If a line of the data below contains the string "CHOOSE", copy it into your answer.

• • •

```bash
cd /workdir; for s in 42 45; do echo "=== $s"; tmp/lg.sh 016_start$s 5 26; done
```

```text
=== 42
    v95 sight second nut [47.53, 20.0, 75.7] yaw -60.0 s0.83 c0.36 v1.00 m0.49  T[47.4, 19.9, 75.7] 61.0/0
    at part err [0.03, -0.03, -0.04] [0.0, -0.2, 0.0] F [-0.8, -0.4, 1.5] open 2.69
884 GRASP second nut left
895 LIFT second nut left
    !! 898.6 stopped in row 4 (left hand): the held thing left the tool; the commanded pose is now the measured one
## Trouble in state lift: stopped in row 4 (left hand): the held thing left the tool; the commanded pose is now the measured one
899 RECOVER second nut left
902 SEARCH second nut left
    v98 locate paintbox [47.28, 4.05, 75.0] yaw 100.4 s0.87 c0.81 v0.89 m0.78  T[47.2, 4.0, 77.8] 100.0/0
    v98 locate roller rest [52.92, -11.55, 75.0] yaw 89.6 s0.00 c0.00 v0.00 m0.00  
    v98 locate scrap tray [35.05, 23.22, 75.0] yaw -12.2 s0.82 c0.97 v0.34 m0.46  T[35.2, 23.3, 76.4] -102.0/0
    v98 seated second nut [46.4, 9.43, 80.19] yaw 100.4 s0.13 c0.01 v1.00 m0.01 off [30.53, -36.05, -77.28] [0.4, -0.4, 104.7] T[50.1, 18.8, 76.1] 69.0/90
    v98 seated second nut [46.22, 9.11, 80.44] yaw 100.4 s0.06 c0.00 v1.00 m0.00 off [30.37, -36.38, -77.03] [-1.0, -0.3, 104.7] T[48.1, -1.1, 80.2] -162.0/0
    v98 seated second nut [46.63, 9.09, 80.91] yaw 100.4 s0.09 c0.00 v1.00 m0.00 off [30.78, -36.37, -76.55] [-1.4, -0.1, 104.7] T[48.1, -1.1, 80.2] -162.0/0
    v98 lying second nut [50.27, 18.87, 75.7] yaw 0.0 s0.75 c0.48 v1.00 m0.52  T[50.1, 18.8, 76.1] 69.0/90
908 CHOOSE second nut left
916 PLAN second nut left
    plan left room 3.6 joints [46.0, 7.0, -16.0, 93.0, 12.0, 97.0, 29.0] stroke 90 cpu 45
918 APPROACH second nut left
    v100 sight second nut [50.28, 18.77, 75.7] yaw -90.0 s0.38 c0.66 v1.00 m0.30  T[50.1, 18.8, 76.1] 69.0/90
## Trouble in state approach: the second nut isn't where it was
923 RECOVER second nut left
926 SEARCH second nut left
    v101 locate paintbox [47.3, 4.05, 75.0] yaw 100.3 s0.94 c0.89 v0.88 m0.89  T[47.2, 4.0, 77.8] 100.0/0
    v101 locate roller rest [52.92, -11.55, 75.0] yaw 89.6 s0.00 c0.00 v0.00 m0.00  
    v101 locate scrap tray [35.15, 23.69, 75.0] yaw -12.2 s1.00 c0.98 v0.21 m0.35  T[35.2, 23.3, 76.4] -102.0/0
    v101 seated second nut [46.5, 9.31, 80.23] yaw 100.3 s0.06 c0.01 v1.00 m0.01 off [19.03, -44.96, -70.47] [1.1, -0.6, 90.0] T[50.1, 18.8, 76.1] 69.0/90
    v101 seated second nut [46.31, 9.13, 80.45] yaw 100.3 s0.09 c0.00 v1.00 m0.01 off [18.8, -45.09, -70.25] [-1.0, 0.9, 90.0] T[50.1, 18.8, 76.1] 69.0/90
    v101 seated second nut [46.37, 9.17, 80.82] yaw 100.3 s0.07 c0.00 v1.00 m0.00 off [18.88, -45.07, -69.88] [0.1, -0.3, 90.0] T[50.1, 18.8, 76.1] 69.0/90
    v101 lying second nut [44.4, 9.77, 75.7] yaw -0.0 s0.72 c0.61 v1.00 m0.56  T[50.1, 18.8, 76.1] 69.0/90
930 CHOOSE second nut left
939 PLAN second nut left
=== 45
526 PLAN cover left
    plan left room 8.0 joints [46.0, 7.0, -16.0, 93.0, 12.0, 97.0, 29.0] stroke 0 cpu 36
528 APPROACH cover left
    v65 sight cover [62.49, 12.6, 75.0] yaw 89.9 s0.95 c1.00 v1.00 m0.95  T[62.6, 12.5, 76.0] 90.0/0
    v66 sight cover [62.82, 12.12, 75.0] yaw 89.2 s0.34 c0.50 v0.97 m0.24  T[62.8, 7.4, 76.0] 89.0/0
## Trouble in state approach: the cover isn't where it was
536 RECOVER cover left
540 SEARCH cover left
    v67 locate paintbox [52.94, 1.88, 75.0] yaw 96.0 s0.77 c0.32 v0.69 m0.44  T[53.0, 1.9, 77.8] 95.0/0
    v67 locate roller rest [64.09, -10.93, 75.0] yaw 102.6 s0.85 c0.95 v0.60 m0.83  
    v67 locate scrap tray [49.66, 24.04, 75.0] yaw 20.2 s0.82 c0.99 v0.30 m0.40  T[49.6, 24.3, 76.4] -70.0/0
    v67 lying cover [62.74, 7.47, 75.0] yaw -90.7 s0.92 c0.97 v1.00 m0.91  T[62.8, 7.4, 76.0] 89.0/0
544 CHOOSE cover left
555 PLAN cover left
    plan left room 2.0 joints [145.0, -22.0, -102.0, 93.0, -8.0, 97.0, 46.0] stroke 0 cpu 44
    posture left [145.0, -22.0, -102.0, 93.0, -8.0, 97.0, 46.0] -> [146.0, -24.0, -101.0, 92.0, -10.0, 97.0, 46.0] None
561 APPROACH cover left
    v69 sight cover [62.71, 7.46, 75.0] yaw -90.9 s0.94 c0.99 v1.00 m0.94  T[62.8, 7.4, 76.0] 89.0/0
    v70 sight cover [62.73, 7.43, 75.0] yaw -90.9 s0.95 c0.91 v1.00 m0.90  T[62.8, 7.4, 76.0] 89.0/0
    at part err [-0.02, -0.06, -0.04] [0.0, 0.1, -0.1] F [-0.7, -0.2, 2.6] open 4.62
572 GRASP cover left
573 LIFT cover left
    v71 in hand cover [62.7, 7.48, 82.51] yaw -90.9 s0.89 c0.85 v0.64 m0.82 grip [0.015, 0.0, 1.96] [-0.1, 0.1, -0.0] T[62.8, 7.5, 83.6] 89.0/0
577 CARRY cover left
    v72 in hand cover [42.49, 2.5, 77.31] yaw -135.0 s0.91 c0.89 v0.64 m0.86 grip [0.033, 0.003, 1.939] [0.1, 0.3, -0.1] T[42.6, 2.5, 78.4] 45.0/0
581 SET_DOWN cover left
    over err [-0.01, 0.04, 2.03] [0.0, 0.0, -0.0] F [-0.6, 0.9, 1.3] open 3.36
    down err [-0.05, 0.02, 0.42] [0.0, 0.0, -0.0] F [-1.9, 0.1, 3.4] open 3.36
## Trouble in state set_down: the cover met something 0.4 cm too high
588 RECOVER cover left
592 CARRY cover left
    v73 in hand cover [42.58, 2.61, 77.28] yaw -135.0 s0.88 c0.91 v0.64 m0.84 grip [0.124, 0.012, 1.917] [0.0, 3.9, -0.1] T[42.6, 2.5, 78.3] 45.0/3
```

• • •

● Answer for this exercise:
908 CHOOSE second nut left
930 CHOOSE second nut left
544 CHOOSE cover left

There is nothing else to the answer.